41 yıl boyunca Millî Bayramlarımız emeğimiz ve gönül coşkunluğumuzun yansıtılmasıyla kutlanmıştır.
Öğrenciler seçilirken her zaman görev alanlar değil, sosyal, psikolojik bakımdan takviyeye ihtiyacı olanlar seçilmiştir.
Hiç bir öğrenci kendine güvenecek kadar çalıştırılmadan sahneye çıkarılmamıştır.
(Eğitimcilik kalitesi yüksek arkadaşlarımın bazı öğrencileri seyrettikten sonra gönülden tebrikleri en güzel bayram hatıralarım arasındadır.)
Köylerde 23 Nisan’da mutlaka küçük tiyatro oyunları oynardık ve her Millî Bayramı ayrı bir mahallede kutlamaya gayret gösterirdim.
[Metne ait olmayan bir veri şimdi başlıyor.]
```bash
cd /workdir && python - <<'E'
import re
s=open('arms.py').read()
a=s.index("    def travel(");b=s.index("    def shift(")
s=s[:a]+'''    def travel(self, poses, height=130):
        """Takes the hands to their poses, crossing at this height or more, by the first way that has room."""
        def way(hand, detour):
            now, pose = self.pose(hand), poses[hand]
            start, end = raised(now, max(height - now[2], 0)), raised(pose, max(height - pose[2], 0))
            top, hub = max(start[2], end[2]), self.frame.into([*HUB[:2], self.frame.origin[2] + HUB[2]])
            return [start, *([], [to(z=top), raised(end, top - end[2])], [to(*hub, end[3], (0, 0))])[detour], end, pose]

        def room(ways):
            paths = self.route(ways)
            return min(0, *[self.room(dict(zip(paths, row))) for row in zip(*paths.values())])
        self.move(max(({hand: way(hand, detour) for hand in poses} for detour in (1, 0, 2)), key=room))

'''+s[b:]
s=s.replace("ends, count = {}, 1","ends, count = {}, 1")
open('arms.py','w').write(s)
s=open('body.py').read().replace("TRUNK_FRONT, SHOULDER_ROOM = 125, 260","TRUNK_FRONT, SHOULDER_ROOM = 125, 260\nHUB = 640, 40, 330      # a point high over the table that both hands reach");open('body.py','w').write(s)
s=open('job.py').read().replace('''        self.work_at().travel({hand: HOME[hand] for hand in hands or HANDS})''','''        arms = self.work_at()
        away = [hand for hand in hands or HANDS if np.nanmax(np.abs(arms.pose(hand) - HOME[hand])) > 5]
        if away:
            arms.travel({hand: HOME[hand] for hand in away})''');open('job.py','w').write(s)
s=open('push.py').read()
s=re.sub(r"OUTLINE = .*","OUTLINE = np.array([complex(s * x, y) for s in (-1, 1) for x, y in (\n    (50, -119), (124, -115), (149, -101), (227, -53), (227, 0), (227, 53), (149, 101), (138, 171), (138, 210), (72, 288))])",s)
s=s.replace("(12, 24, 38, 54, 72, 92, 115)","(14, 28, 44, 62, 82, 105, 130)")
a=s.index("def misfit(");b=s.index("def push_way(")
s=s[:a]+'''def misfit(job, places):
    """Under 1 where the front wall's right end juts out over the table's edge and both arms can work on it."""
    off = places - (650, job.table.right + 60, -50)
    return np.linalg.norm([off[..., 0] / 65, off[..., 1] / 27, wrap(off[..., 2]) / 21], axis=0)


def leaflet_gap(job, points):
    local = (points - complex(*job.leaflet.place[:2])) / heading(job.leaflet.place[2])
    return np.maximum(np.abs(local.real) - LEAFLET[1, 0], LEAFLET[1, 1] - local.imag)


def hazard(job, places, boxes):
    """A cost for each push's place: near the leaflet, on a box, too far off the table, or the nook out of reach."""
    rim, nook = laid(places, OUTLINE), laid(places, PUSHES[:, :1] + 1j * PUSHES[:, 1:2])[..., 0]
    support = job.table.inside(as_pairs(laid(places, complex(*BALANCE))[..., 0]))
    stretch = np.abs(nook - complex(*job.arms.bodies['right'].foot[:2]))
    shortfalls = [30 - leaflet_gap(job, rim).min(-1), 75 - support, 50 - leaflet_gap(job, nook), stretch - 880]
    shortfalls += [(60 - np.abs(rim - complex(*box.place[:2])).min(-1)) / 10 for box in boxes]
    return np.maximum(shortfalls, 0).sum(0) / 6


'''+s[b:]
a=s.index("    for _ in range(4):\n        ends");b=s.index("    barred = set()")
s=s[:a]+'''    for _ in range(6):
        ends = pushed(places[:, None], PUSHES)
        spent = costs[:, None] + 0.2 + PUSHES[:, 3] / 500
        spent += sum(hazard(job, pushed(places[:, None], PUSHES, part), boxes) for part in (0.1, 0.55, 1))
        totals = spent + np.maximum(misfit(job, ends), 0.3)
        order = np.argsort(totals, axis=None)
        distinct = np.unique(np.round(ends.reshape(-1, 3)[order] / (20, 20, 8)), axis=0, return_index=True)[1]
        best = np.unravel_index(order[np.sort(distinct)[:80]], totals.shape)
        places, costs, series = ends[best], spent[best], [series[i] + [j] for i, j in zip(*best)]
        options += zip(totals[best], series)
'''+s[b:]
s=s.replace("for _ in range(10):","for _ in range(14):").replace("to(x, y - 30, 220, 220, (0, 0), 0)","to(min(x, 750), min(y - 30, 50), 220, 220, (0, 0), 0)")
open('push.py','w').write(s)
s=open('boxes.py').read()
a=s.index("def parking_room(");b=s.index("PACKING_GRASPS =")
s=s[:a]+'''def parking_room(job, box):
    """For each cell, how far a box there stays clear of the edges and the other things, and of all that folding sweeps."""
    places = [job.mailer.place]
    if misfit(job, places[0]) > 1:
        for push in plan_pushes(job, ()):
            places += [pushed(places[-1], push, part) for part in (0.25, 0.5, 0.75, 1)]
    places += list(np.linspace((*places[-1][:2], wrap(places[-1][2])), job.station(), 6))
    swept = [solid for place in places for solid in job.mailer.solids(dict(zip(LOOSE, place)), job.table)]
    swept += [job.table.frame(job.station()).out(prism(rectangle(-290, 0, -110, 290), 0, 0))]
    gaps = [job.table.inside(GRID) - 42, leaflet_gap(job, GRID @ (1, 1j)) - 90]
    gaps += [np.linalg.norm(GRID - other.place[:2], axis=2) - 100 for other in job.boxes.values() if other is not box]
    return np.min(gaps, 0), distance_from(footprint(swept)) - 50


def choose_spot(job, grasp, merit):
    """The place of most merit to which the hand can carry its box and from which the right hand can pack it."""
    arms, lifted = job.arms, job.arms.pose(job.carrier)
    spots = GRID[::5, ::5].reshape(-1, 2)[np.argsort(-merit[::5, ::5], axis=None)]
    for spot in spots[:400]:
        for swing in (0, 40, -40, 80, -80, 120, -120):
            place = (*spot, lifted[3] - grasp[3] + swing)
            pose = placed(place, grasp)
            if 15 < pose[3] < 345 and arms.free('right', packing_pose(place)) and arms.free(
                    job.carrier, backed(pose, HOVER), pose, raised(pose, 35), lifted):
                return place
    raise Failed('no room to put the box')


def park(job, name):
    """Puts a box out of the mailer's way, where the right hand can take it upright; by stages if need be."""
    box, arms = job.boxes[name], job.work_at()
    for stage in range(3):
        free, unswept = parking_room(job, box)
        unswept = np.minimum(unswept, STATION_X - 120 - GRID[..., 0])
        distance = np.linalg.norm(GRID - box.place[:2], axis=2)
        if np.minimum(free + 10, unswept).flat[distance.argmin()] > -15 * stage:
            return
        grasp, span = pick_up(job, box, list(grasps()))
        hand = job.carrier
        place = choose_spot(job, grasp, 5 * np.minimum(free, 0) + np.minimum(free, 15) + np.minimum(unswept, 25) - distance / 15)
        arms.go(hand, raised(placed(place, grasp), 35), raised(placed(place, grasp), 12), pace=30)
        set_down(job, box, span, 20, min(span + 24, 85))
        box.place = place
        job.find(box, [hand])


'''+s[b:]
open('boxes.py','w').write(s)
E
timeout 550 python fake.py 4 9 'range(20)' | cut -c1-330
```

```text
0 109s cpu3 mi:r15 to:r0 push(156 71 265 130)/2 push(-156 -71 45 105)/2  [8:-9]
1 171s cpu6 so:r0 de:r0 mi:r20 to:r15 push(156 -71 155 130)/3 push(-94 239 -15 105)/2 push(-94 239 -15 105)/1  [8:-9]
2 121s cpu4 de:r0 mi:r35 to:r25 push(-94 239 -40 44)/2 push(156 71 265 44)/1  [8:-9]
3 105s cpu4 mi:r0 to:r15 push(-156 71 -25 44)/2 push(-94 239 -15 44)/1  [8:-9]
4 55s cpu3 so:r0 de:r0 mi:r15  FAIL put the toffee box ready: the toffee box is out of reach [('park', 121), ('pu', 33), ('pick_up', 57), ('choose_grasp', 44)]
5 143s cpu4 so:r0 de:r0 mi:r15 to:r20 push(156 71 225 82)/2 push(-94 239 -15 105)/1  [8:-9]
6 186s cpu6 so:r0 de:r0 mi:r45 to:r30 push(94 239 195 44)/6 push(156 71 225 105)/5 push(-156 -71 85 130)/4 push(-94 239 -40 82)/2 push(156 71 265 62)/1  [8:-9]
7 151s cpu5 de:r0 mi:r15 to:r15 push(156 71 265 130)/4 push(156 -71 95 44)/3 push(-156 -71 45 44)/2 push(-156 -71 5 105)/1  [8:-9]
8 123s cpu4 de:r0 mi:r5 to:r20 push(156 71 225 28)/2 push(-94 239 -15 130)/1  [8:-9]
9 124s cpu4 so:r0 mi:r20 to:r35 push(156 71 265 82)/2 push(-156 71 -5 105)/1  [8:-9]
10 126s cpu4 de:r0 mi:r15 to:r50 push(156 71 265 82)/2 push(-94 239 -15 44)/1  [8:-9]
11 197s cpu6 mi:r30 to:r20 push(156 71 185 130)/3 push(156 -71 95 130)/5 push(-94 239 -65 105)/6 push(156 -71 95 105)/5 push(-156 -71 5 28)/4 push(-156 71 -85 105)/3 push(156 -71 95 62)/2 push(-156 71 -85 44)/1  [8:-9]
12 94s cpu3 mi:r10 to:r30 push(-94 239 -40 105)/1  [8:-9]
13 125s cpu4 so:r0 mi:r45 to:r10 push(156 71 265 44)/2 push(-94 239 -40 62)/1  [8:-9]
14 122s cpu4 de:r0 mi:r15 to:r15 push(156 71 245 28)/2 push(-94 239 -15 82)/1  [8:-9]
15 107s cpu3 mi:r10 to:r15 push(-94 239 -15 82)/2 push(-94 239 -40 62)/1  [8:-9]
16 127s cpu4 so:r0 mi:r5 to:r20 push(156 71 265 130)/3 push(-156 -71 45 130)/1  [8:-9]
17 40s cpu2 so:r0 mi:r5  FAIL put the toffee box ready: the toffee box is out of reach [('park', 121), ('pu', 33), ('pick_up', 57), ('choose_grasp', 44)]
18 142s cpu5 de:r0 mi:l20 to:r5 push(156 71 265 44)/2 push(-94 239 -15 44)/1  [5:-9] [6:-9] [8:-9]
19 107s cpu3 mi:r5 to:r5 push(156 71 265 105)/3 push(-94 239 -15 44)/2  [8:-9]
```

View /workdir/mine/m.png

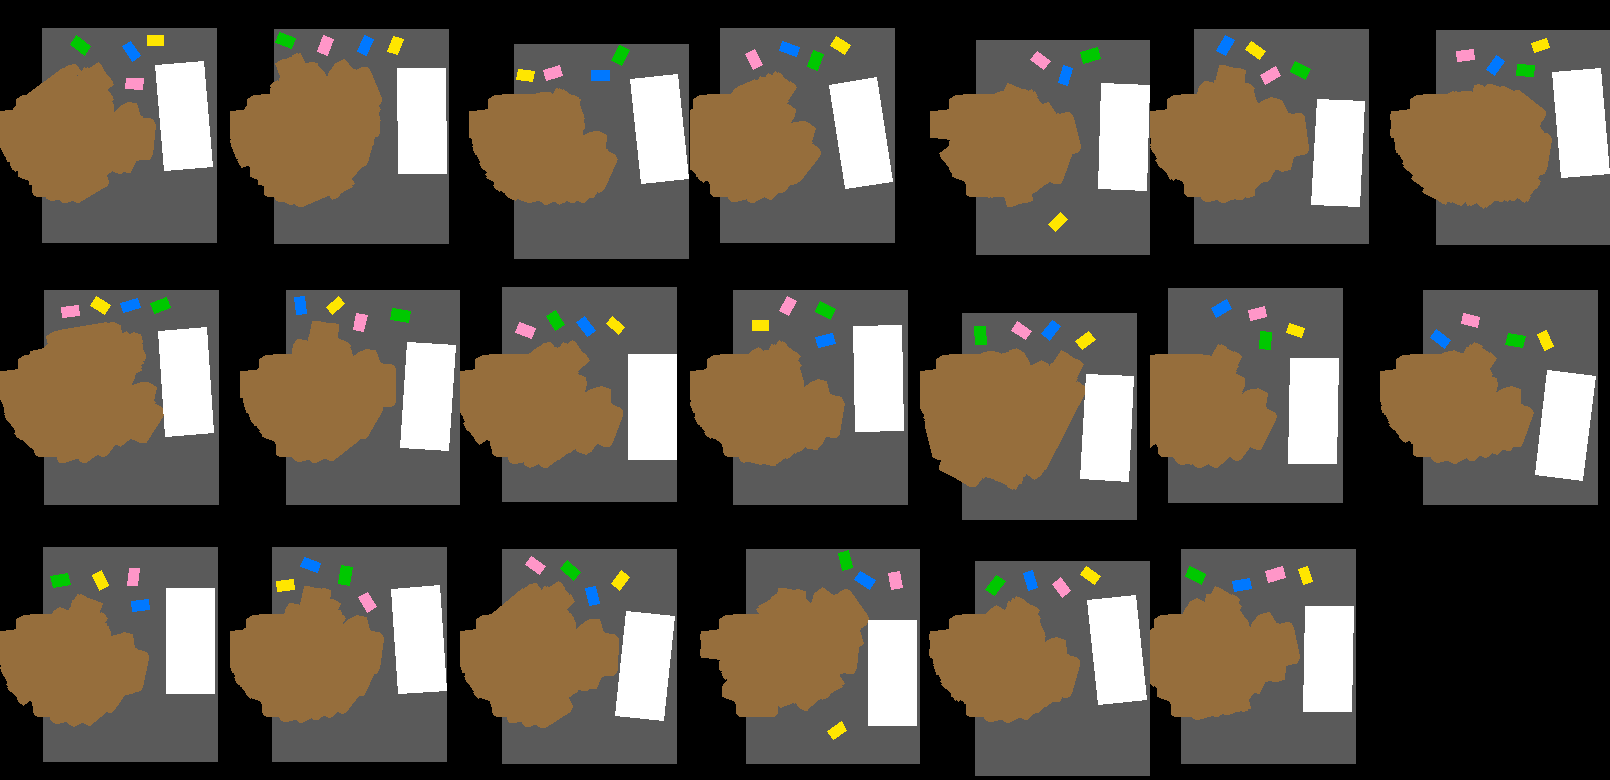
O gün çocukların azıkları o mahalle tarafından karşılanırdı.
23 Nisan'da okul öncesi çocukları da ellerinde bayraklarla bayrama katardım.
Fatsa Bahçeler, Sinan Mahallesi İlkokulu'nda arkadaşım Cihan Özdemir'le beraber her Milli Bayram gecesi fener alayı düzenler marşlar eşliğinde bütün köyü dolaşırdık.
Özellikle yurt dışı görevim esnasında 23 Nisan’a rast getiremesek de en az 3-4 saatlik bayram kutlaması yapılırdı.
Bir keresinde Belçika’dan Eğitim Müşaviri bir ağabeyimiz misafirliğe geldiği aileyle birlikte bayramımıza katılmış…
Programın sonuna doğru:
-Hocam, bir misafirimiz ayrılacakmış, sizinle mutlaka görüşmek istiyor, dediler.
Yanına vardım, kendini tanıttı ve beni kucakladı gözleri dolu dolu:
-Hocam, Türkiye’de ve yurt dışında tamamen öğretmen ve öğrencilerin katkısıyla hazırlanmış böyle bir program seyretmedim. Teşekkür ve tebrik ediyorum.
Ayrıca, çocuklarımızın Türkçesine hayran kaldım. İyi ki burada olmuşum. Ağzımızın tadıyla gidiyoruz… dedi.
Orada bulunanlar boynuma sarıldılar gözleri nemli nemli…
Fransa’da, Montereau’daki öğrencilerime ve velilerine böyle güzel anılar hediye ettikleri için minnettarım.
Siz ne güzel vatan evlatlarıydınız öyle.
Allah varlığınızı, dirliğinizi daim etsin.